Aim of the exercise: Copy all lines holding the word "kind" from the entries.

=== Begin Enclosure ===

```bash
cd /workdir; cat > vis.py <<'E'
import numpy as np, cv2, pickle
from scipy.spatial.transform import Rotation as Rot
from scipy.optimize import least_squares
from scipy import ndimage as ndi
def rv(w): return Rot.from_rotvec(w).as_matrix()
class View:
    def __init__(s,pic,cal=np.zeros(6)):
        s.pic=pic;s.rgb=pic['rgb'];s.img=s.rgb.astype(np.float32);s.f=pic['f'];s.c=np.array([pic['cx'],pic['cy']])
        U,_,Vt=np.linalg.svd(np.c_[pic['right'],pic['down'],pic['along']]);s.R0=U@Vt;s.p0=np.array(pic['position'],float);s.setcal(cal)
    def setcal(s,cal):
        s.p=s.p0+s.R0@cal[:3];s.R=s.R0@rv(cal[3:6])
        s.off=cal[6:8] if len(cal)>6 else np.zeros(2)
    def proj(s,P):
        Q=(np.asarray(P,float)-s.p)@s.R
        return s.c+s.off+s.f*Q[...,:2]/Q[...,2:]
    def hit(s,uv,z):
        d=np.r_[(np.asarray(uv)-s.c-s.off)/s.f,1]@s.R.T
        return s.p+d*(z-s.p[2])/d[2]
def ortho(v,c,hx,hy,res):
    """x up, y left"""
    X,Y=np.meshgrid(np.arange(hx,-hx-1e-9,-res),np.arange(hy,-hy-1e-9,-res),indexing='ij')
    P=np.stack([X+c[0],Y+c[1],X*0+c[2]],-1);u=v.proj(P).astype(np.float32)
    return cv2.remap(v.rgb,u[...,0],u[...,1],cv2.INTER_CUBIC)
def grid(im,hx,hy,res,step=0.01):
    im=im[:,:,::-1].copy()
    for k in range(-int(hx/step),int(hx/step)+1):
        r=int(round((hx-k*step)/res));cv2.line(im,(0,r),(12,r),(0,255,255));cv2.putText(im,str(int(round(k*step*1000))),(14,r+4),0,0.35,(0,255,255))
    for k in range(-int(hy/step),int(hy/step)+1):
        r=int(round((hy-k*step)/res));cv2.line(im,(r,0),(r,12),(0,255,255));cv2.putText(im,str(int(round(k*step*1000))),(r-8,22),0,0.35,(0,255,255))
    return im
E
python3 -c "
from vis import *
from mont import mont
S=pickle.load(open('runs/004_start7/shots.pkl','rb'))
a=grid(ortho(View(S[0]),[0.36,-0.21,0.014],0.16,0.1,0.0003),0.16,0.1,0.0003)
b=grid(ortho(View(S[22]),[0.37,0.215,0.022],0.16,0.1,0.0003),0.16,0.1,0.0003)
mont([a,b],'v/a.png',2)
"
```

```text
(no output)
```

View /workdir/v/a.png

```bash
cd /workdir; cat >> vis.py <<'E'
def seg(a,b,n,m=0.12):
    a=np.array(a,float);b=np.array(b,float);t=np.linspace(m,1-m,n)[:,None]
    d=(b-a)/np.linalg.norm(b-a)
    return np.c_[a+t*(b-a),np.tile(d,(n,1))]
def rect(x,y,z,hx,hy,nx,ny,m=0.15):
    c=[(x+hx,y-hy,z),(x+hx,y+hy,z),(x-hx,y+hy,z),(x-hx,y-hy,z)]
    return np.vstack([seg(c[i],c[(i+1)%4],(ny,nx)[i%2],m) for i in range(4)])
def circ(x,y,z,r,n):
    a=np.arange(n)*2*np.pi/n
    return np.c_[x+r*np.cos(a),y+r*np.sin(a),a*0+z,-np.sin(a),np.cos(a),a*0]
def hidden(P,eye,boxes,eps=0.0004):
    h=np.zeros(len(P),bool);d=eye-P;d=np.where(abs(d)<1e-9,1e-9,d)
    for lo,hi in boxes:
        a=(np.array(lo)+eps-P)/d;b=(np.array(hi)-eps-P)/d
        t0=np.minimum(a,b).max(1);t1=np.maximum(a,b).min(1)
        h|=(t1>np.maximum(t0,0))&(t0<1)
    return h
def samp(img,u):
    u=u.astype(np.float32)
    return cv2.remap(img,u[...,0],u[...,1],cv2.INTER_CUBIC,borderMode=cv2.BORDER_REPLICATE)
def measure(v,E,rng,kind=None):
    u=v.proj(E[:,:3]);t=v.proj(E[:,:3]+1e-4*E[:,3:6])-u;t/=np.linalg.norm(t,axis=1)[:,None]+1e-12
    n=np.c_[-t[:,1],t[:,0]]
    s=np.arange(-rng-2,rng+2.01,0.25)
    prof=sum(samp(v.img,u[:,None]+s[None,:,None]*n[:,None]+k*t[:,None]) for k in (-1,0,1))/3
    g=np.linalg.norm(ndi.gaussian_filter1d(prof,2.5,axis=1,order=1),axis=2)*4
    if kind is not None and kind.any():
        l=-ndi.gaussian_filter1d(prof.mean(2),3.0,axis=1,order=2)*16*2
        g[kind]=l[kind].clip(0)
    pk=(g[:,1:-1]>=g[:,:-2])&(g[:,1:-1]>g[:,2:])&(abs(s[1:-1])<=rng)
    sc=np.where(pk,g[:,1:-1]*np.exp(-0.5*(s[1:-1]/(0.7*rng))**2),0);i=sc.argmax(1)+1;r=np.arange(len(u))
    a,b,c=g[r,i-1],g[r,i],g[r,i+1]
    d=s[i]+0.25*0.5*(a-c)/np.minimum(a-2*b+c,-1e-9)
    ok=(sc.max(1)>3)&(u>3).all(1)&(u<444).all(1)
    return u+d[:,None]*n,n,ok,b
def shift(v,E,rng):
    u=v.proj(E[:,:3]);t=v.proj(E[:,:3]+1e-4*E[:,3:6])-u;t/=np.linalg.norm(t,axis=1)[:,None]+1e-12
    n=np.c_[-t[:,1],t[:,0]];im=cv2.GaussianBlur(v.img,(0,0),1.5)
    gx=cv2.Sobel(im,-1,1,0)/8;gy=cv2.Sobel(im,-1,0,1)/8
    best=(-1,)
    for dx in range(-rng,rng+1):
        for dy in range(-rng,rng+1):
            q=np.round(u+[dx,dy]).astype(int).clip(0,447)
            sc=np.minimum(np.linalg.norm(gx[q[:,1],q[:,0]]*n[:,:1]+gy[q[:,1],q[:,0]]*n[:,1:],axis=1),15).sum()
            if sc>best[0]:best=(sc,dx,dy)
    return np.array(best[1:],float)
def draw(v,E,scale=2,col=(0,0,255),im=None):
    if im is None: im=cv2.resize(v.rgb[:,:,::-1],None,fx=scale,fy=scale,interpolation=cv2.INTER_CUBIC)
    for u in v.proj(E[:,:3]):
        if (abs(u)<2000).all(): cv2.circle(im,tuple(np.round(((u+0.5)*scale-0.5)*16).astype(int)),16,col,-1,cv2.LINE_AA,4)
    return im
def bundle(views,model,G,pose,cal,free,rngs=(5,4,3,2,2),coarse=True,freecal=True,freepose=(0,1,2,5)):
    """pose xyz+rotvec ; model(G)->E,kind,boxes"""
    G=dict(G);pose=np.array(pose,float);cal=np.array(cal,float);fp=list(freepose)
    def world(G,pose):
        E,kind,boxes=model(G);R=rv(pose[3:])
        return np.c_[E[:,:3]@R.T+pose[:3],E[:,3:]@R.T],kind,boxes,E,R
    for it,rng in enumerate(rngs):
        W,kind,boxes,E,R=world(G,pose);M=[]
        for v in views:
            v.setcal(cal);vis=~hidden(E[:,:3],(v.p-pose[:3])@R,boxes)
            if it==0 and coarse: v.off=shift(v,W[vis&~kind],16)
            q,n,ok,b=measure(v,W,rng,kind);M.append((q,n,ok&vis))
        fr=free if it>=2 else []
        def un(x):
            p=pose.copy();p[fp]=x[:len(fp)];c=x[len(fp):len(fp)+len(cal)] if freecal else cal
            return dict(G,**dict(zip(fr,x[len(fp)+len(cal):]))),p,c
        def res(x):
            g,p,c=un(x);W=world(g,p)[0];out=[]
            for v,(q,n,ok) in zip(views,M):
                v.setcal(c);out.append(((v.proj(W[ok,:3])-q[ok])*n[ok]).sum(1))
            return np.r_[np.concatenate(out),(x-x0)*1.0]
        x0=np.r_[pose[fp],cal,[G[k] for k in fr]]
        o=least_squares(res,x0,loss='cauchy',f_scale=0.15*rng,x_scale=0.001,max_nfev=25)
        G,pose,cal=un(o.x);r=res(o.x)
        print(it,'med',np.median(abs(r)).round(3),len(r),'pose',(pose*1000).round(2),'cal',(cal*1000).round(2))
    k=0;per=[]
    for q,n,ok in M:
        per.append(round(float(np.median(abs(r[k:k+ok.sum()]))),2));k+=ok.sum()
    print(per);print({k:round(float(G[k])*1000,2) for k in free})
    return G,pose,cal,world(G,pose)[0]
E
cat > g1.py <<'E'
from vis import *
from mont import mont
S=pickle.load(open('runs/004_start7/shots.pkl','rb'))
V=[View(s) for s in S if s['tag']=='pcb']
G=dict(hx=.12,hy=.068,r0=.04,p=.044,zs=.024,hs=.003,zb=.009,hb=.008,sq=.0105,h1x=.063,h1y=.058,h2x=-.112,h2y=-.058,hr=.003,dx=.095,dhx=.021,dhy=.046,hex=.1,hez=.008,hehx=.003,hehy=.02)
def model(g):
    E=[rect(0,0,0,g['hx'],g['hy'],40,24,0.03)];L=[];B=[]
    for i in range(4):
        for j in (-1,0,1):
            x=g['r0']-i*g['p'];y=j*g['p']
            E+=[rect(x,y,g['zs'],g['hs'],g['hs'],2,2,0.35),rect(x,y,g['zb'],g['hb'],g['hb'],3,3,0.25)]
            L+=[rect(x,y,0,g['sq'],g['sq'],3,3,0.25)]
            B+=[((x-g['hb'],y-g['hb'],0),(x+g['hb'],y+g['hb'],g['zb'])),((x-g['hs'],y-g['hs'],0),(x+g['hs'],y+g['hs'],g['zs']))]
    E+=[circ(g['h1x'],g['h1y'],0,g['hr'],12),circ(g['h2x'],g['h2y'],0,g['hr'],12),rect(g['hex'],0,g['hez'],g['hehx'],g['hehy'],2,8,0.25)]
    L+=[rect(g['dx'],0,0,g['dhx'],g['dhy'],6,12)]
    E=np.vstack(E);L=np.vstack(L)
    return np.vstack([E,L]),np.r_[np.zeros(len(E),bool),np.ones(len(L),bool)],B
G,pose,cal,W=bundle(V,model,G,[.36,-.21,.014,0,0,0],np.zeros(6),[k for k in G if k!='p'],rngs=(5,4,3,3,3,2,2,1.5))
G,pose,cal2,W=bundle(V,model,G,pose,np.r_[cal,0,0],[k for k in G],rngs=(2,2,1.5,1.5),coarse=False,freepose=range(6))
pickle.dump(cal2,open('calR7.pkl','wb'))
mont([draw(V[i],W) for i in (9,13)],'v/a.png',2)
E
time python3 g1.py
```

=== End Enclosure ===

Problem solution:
def measure(v,E,rng,kind=None):
    if kind is not None and kind.any():
        g[kind]=l[kind].clip(0)
    """pose xyz+rotvec ; model(G)->E,kind,boxes"""
        E,kind,boxes=model(G);R=rv(pose[3:])
        return np.c_[E[:,:3]@R.T+pose[:3],E[:,3:]@R.T],kind,boxes,E,R
        W,kind,boxes,E,R=world(G,pose);M=[]
            if it==0 and coarse: v.off=shift(v,W[vis&~kind],16)
            q,n,ok,b=measure(v,W,rng,kind);M.append((q,n,ok&vis))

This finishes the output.